That depends. In some cases the compiler will be able to determine that `expensiveCheck()` has no side effects and make them equivalent. But you can't really rely on it.
And in any case the author misidentified the problem and solution. The problem is that C++ coerces bool to int. I'm 99% sure there's a warning for that that you can turn into an error.
That's a different thing - the "sufficiently smart compiler" is postulating that it doesn't matter if a language is not very high performance because somehow magically there will one day be a compiler that can just figure out how to optimise the code in every case.
I'm just saying that in this particular case, sometimes the compiler will be able to optimise it but you can't rely on it.
I think the idea is that if there's observable behavior in unconditionally calling the expensive function, the compiler can't skip it without altering the program behavior. Whereas if they're called as part of the if condition, the compiler can always safely skip the second function (and it's documented that it must do so, due to "short circuit" semantics) if the first function is false.
The ability of the compiler to skip the expensive function in both cases are characteristics of a "lazy" language, ie. you can assign an expensive function to a value, but the actual function isn't run until the variable is needed. Languages like C++ can't do this because it would alter the program's behavior if cheapCheck() does return true, because suddenly it would have to call expensiveCheck() after cheapCheck() (rather than before), which is an observably different behavior for the optimization to cause.
(Fun fact: I read meindnoch's comment right after I woke up and I, too, was about to reply to them with a godbolt listing to show that it would compile to the same thing, only to realize I completely forgot about short-circuit semantics. So you're not alone!)
> Builtin operators && and || perform short-circuit evaluation (do not evaluate the second operand if the result is known after evaluating the first), but overloaded operators behave like regular function calls and always evaluate both
Note that (CPP reference will also tell you) this only applies to the built-in operator.
If the operator has been overloaded which is easy to write in C++, then too bad - the overload doesn't short circuit.
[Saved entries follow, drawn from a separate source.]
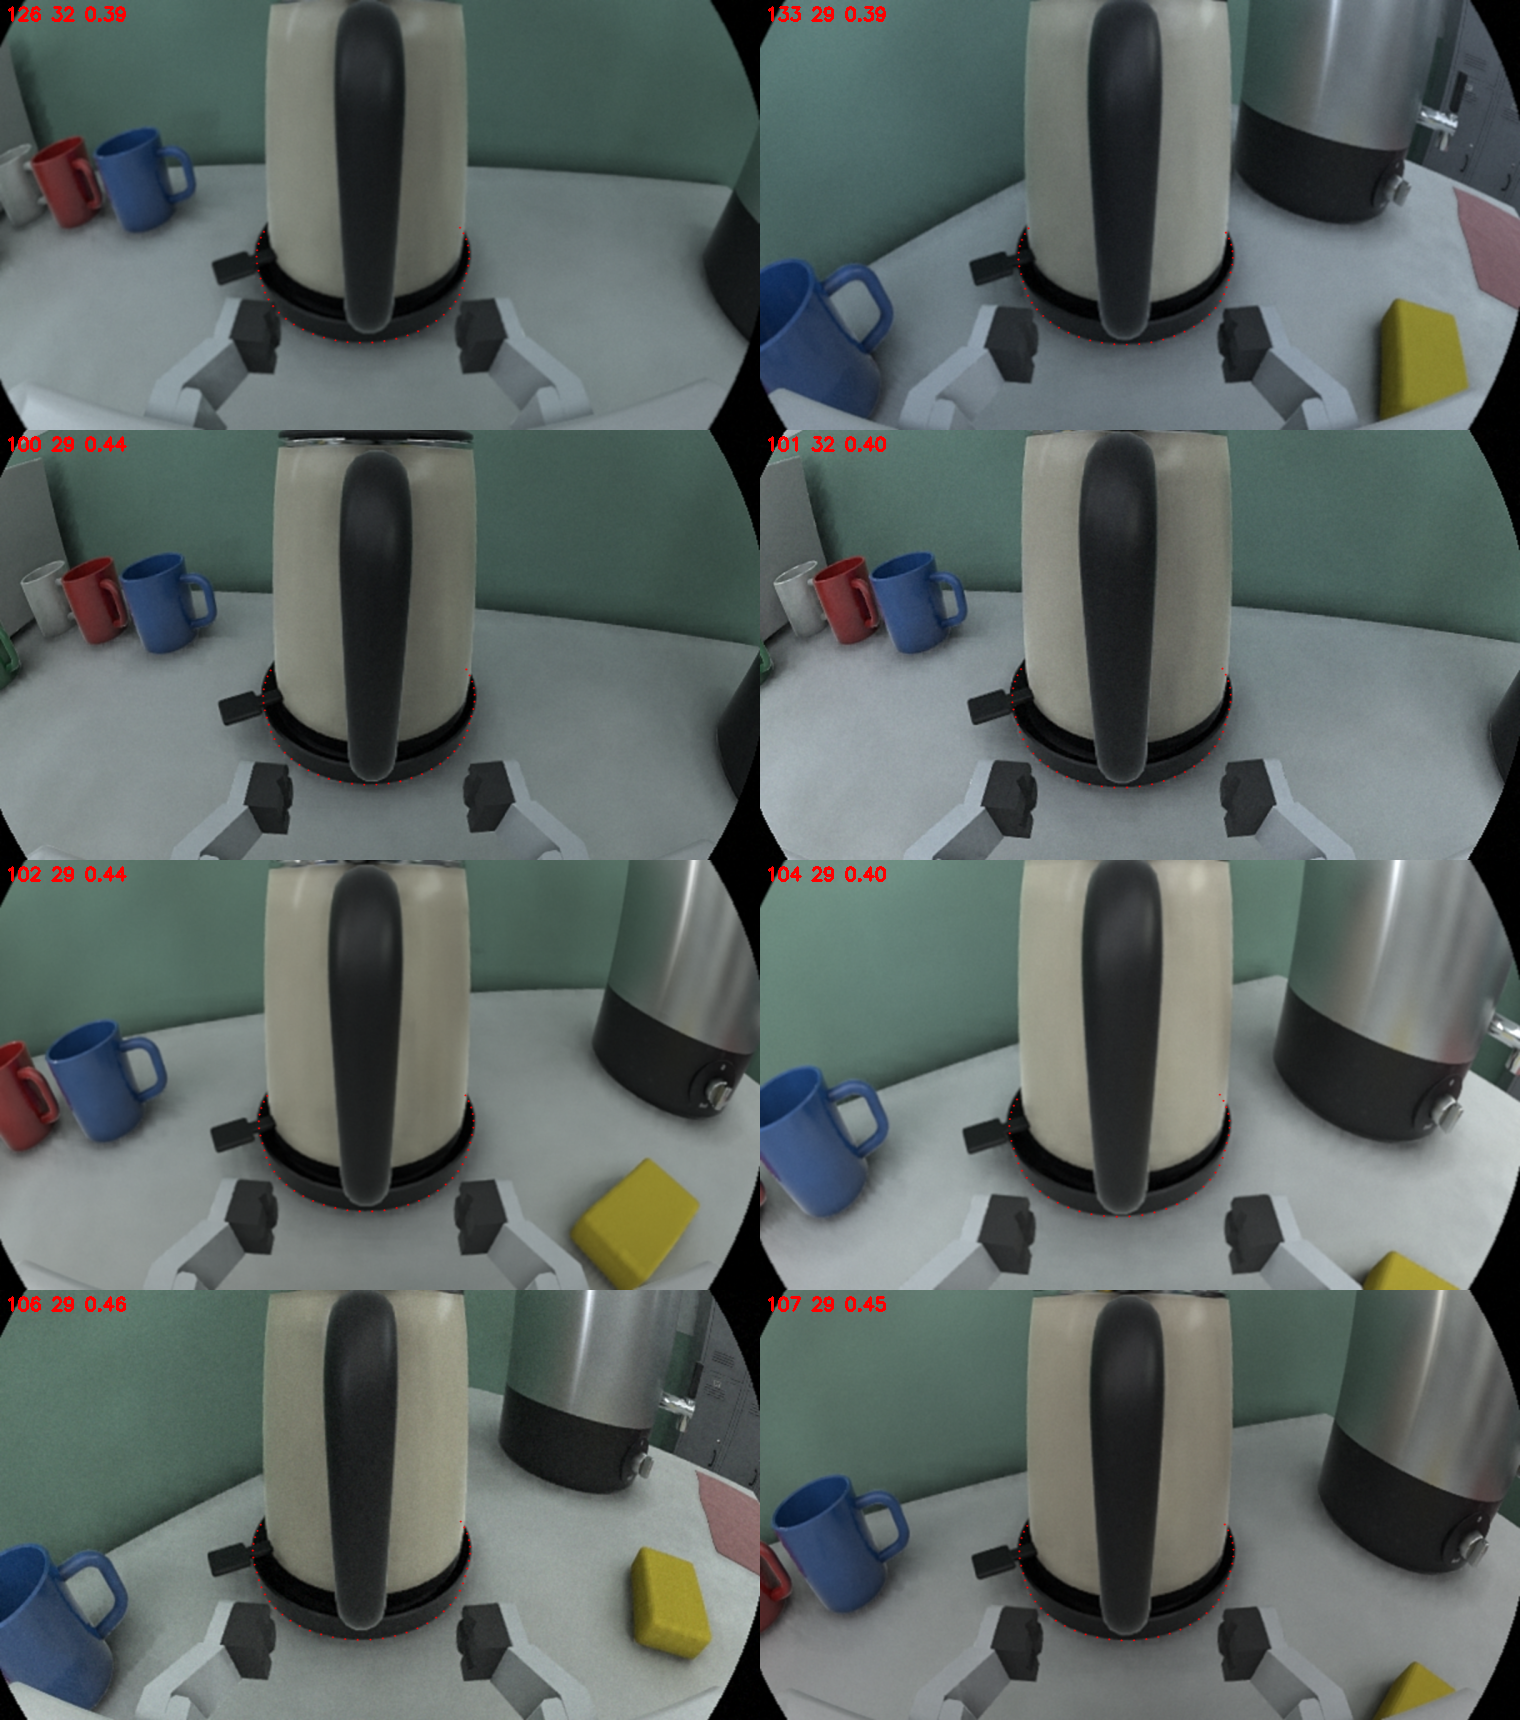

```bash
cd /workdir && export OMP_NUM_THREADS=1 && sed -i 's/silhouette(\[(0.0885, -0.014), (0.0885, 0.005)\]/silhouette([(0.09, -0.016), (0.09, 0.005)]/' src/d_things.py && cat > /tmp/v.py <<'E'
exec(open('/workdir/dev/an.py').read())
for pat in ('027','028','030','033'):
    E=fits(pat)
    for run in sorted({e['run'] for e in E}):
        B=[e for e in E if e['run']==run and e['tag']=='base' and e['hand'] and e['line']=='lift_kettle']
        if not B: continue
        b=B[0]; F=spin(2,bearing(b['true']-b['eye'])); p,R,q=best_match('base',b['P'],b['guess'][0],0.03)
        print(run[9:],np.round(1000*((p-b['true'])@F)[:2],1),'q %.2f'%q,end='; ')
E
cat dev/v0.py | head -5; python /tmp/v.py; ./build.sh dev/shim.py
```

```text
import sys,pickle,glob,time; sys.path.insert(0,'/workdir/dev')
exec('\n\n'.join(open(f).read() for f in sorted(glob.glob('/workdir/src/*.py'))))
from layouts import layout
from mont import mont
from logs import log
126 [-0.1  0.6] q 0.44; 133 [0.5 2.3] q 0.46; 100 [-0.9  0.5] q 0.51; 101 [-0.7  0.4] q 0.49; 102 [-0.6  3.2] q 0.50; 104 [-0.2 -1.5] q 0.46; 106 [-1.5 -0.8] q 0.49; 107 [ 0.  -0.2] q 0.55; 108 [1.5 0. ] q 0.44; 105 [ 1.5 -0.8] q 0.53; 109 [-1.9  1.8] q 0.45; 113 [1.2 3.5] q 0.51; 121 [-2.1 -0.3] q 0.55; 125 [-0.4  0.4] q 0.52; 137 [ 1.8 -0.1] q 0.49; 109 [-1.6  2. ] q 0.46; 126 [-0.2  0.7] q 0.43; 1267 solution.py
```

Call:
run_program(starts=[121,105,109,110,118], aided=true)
I think if you can't figure out a way to preserve the short-circuit feature then having a way to overload this operator in your language is stupid. It is, I would say, unsurprising to me that C++ did it anyway.
EtA:: It feels like in say Rust you could pull this off as a trait LogicalAnd implemented on a type Foo, with a method that takes two parameters of type FnOnce() -> Foo , and then the compiler turns (some_complicated_thing && different_expression) where both of the sub-expressions are of type Foo into something like:
{
let a = (|| some_complicated_thing);
let b = (|| different_expression);
LogicalAnd::logical_and(a, b)
}
To deliver the expected short-circuiting behaviour in your implementation of the logical_and method, you just don't execute b unless you're going to care about the result.